The local authority too needs to be in the frontline of this initiative and embrace it by facilitating the integration of social and health care where it can. Most importantly it needs to build social housing; the recent Shelter report put the nationwide demand for social housing at 3.1 million homes, pro-rata that is about 700 needed now in the borough. The how is outlined in the Town & Country Planning Association report on affordable housing.

This is a big issue to turn round, and the process will be made much quicker with our engagement with and support to all those groups and charities on the front line of this crisis of our creation.

The council should facilitate the co-ordination of a local housing action group.


Cllr Simon Werner (Lib Dem, Pinkneys Green) said:

We believe it is essential to collaborate with the charities and organisations who work with rough sleepers.

They are the experts and have the expertise to guide our policies and practice. We would engage fully with Windsor Homeless Project, The Susan Brett Foundation, More than a Shelter and others, making it easier for them to get their job done.

To address the scandal of rough sleeping, we advocate a ‘Housing First’ model. This evidence-based approach uses independent stable housing as a platform to help people with complex needs move away from homelessness. Used across the USA, Europe and trialled in the UK, it can reduce the demand on other services such as shelters, police custody and hospitals. Flexible support is provided for as long as it is needed and a home is seen as a right rather than a reward. We believe in personalised support for those with complex and multiple needs and we would promote mental health and addiction services.

We would also seek to provide opportunities for volunteering and employment to help people get back into the world of work. Homelessness encompasses a range of insecure housing situations so we are keen to tackle some of the risk factors, including rogue landlords, short-term tenancy agreements and a lack of genuinely affordable housing. The Lib Dems will ensure developers deliver on their social housing obligations and will build affordable or social rent housing by contracting the building work ourselves or through a wholly owned housing company.

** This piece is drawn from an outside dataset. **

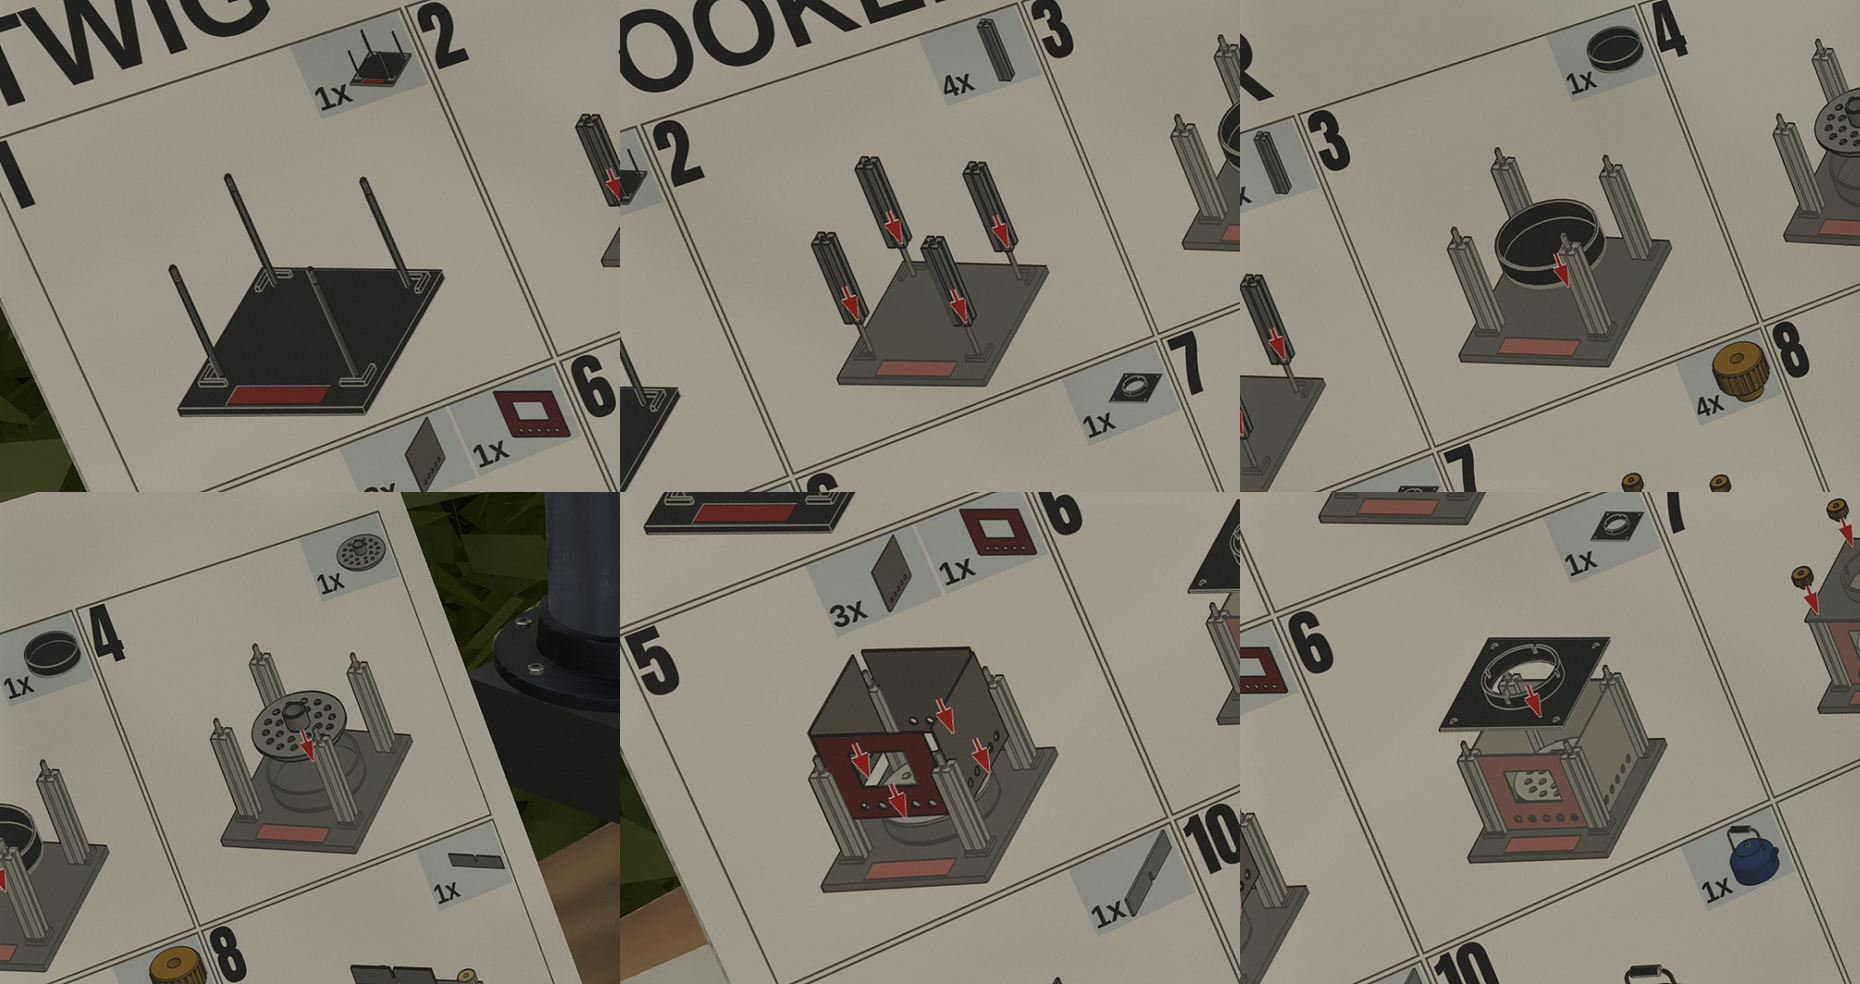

Soon after the election of a Lib Dem council, we would expect to see a permanent night shelter to provide emergency housing, not just during SWEP, but year round.

Run in partnership with local organisations, this would be a hub for people to access a range of services and support, as well as shelter. In time, RBWM would trial a Housing First project and we would expect to see the numbers of street-homeless decrease, easing demand on acute services.

Independent candidate for Furze Platt Cllr Hari Sharma said he wanted to see the borough adopt a 'housing first' model to which he said has worked in Finland.

He said: "There is ample evidence from many countries that shows it is always more cost effective to aim to end homelessness instead of simply trying to manage its consequences. I believe a policy of this kind could be more than five times effective than existing services (multi agency approach). Local council resources should be focused on supporting more mainstream efforts to tackle homelessness and prevent instances of entrenched homelessness."